The accuracy of it steals my breath. He sees too much. Remembers too much. He always has.

“That’s not?—”

“You got lucky.”

He’s advancing now. I’m backing up. My shoulder blades hit the wall.

“Luck runs out, Cassie. I’ve buried people who got lucky. I’ve zipped body bags closed over people who thought they knew better. Good people. Smart people. People who had everything to live for and died anyway because they made one wrong call.”

“I’m still here.”

“Barely.” He’s close now. Too close. “You’re here because I move fast. You’re here because that rappel line held when it shouldn’t have, and those bullets missed when they shouldn’t have. You’re here because of a dozen factors you can’t control and can’t count on happening again.”

“So what do you want? An apology?” The words come out hot, defensive. “Fine. I’m sorry I didn’t sit in that room like a good little package while you waited for permission to act.”

“This isn’t a courtroom.” He’s in my space now. Close enough that I can smell him—sweat and adrenaline and something darker underneath. “You don’t get to object. You don’t get to file motions. You don’t get to introduce surprise evidence. Out here, you do what I say, when I say it, or you die.”

“And what if what you say is wrong?”

“Then I’m wrong. But at least you’re alive to complain about it.”

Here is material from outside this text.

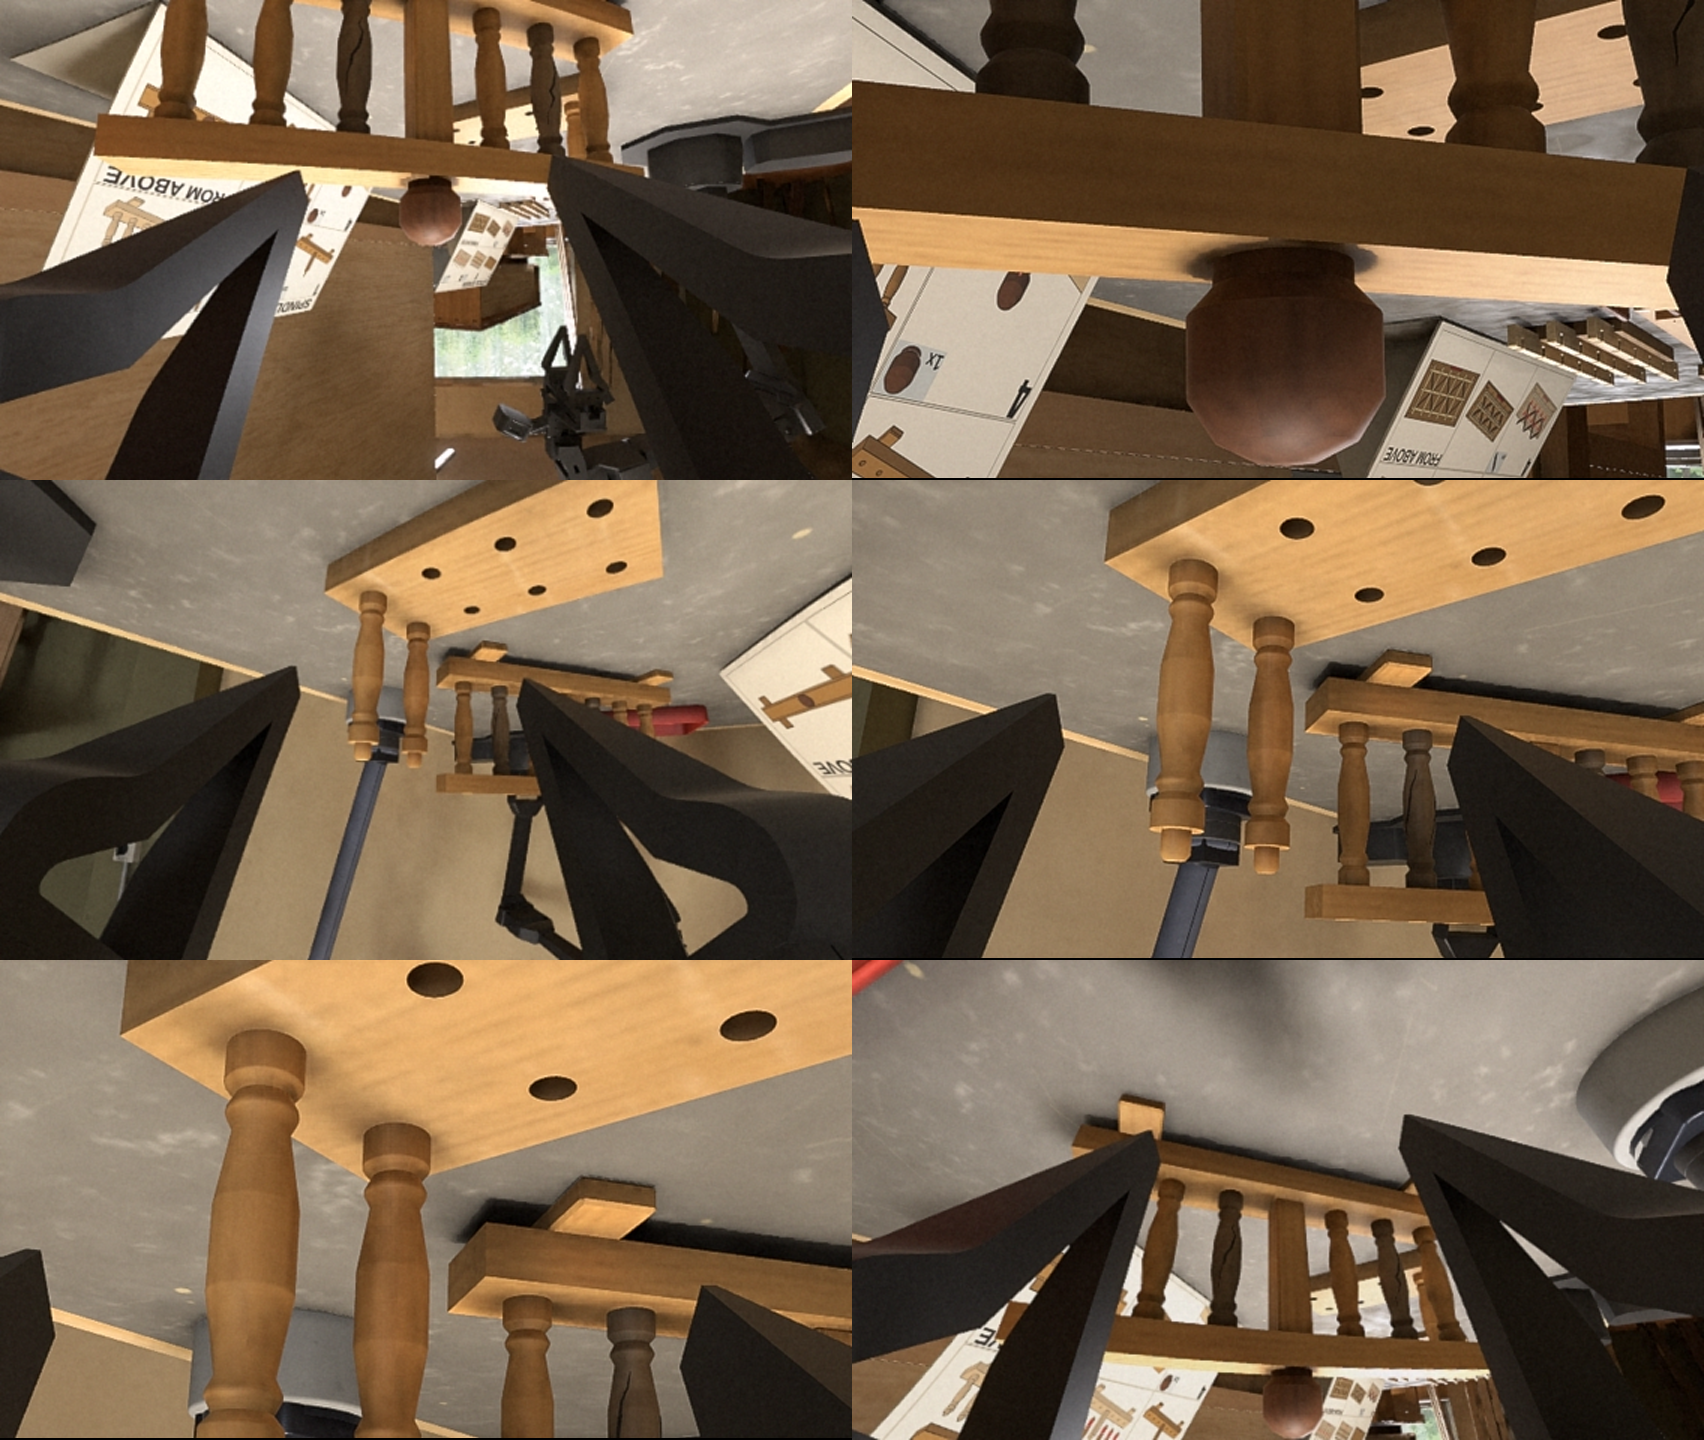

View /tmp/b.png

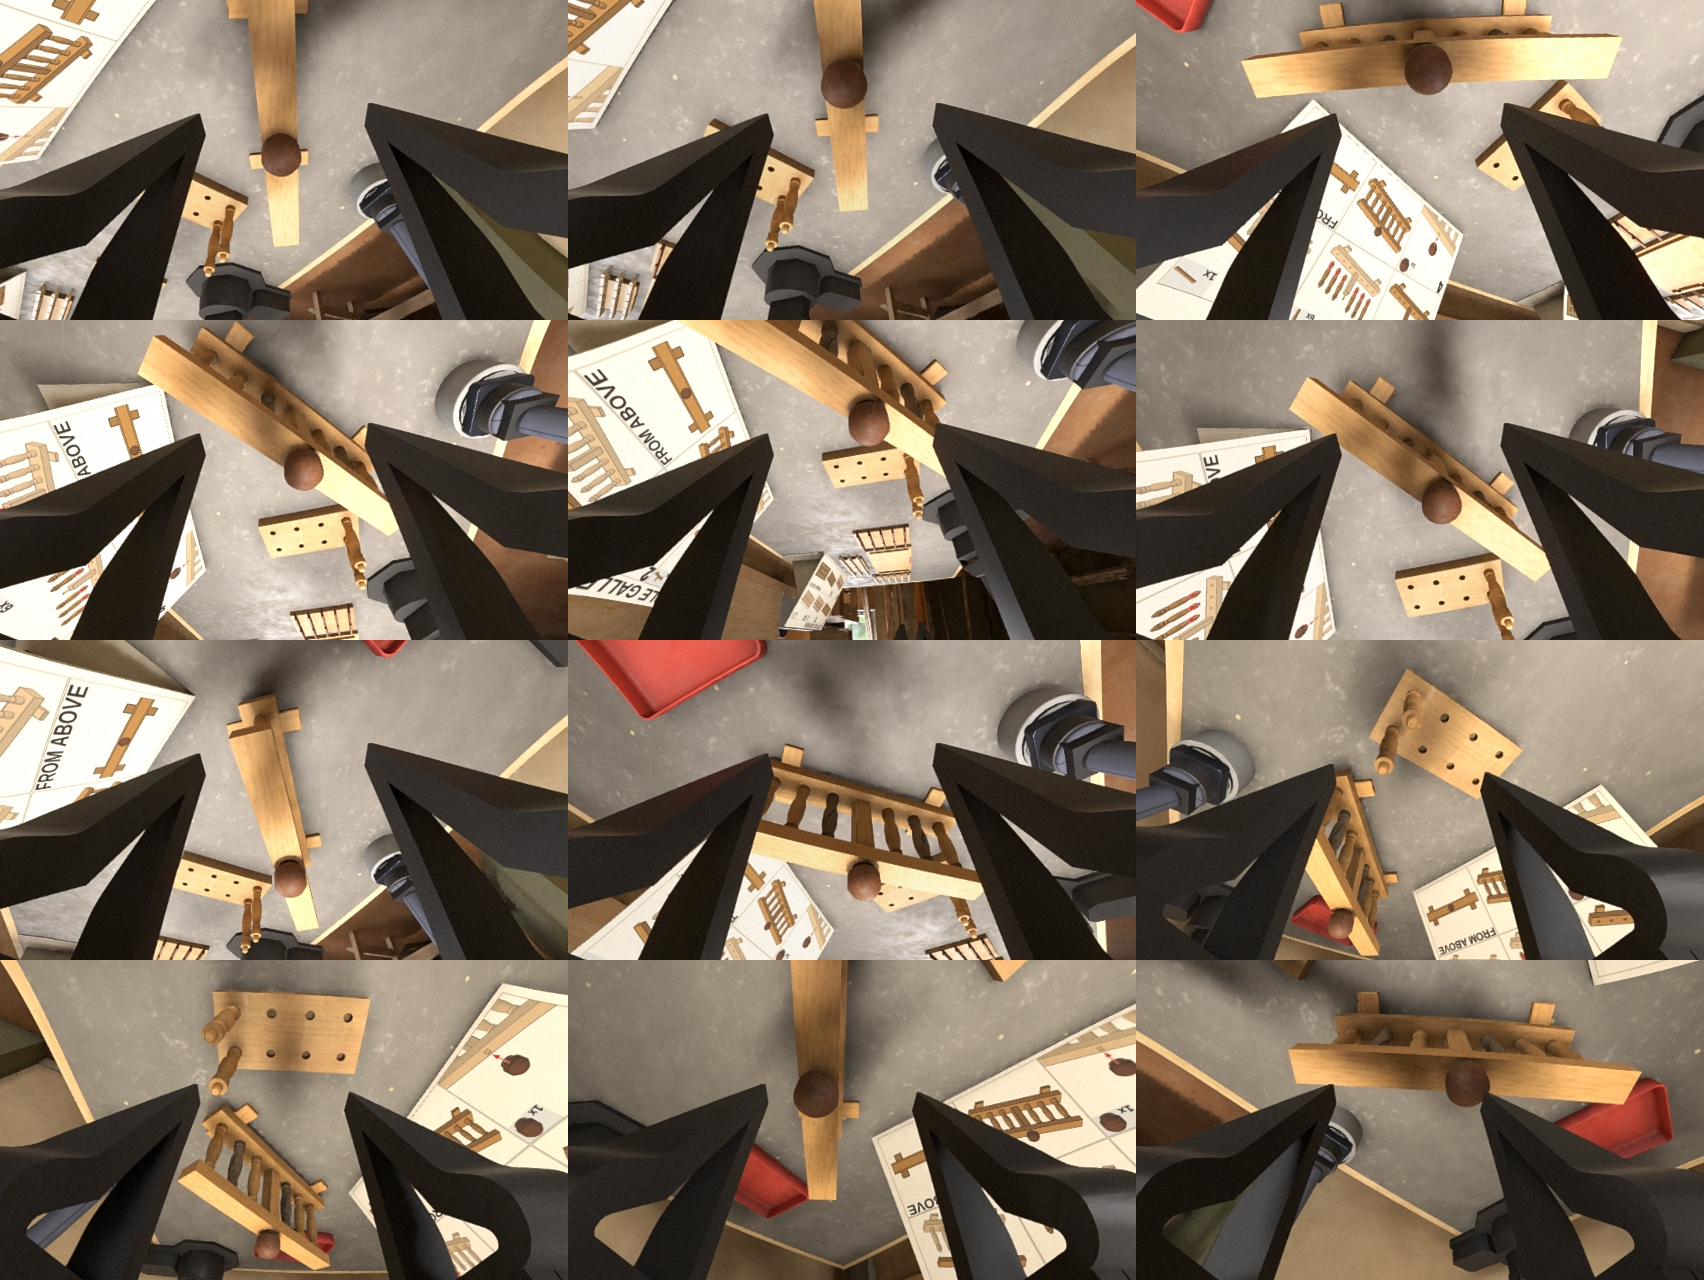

“That’s not good enough.” I push back from the wall, forcing him to give ground. He doesn’t. “I’m not going to spend the rest of this nightmare being a passenger. I have skills. I have a brain. I found a real lead while you were waiting for your team to call.”

“A lead that almost got you killed.”

“A lead that gives us a target. A location. A name.” I jab my finger into his chest. “Julianna Stratton. CEO of Stratton Financial. Signed off on Class 4 biological assets. That’s not nothing. That’s the first real connection between the money and whatever Phoenix is actually protecting.”

He catches my wrist. Holds it. His grip is iron, not painful but absolute.

“You’re right.” His voice is quiet now. Deadly. “It’s not nothing. It’s a thread. And you tugged on it without any idea what was attached to the other end.” He pushes forward.

I back up until I’m against the wall. Nowhere else to go.

Then his fist suddenly slams into the drywall beside my head.

I flinch. Can’t help it. The plaster cracks, raining white dust onto my shoulder.

His other hand plants on the wall, caging me. His body is a furnace of heat and fury inches from mine. His chest heaves with ragged breaths.

He looks down. Squeezes his eyes shut. His jaw works, grinding something back—words or violence or the jagged edge of whatever’s tearing him apart.

When he looks up again, his eyes are burning.

“You want to know what I felt when that door blew in?” The words are raw. Wrecked. “When I saw them coming?”

I can’t breathe.

“I felt everything I buried in 2019. I felt her. I felt the phone call. I felt the fucking canyon.”